HealthBody Image Miss Universe 2021: Can The Celebration Of Beauty Be Removed From Political Accountability?

Miss Universe 2021: Can The Celebration Of Beauty Be Removed From Political Accountability?

The Miss Universe 2021 event raises relevant questions about the political accountability of pageants and the celebration of beauty itself

Harnaaz Kaur Sandhu, was recently crowned Miss Universe 2021 in a historical feat, where she brought the title home to India after twenty-one years, the last being by Lara Dutta in 2000. While this is indeed a celebratory occasion for the recipient, and a proud and nostalgic moment for the country, it is also perhaps a moment for introspection on what these titles mean and what the implications of having such pageants are in the first place.

While the world is run amok by uncountable beauty pageants, it is the Big Four that still commands media attention and glamour. They include, the Miss World, Miss Universe, Miss Earth and Miss International with Miss World being the oldest and the Miss Universe being a close second. While beauty pageants originally started by judging and ranking participants on the basis of their physical attributes, today they aim at painting a more holistic picture by focusing on the contestants’ personality, intelligence, talent, character and involvement in social welfare activities, besides their physical attributes. Nonetheless, we must scrutinise whether this shift has really changed the homogenisation of beauty or addressed the problematic politics of such events at all.

Miss Universe 2021: South Africa Lalela Mswane finish third as Harnaaz  Sandhu of India win dis year edition of di pageant - BBC News Pidgin
Harnaaz Sandhu at the Miss Universe 2021 Image: BBC

The idea of beauty and its problematic homogenisation

To adhere to the standards of beauty, which are homogenised and standardised across cultures or to not adhere to them – that is perhaps the most relevant question that comes to mind when one thinks of the idea of beauty itself. Beauty, especially that of women, is often deemed as the singularity of their existence where they are stripped off all other traits and characters. They lose all essences that define them to be represented just by their beauty. Thus, a beautiful woman in our collective psyche cannot be athletic, muscular, artistic and heavens forbid, politically opinionated. One only has to glance at the sea of jokes surrounding the beautiful blonde woman to understand the idea.

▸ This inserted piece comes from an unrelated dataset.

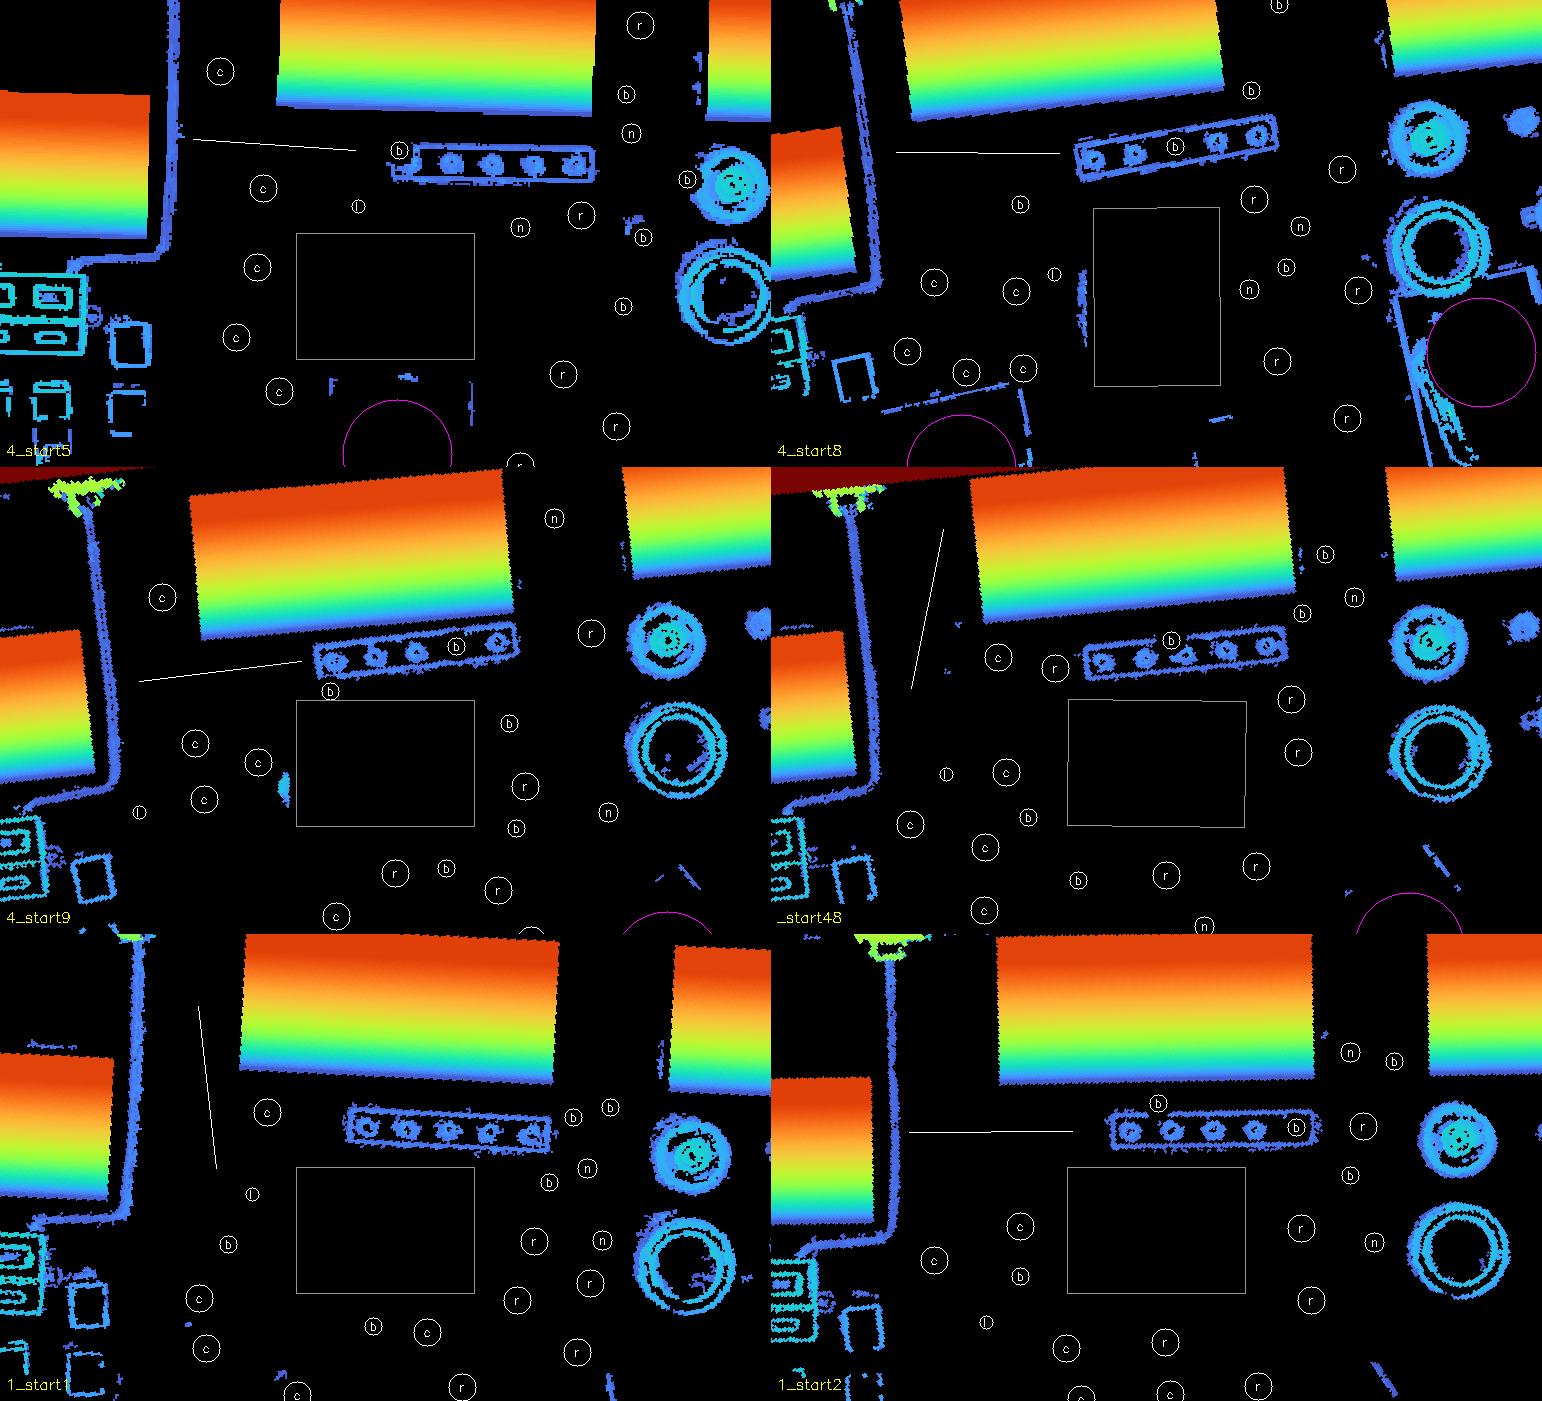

On the other end of the spectrum are women who aren’t “beautiful”, yet these women too spend financial, emotional, physical and cognitive labor into the act of becoming beautiful. American feminist author and journalist Naomi Wolf, in her critically acclaimed book, The Beauty Myth, succinctly puts it, “The more legal and material hindrances women have broken through, the more strictly and heavily and cruelly images of female beauty have come to weigh upon us… cosmetic surgery became the fastest-growing specialty… Pornography became the main media category, ahead of legitimate films and records combined…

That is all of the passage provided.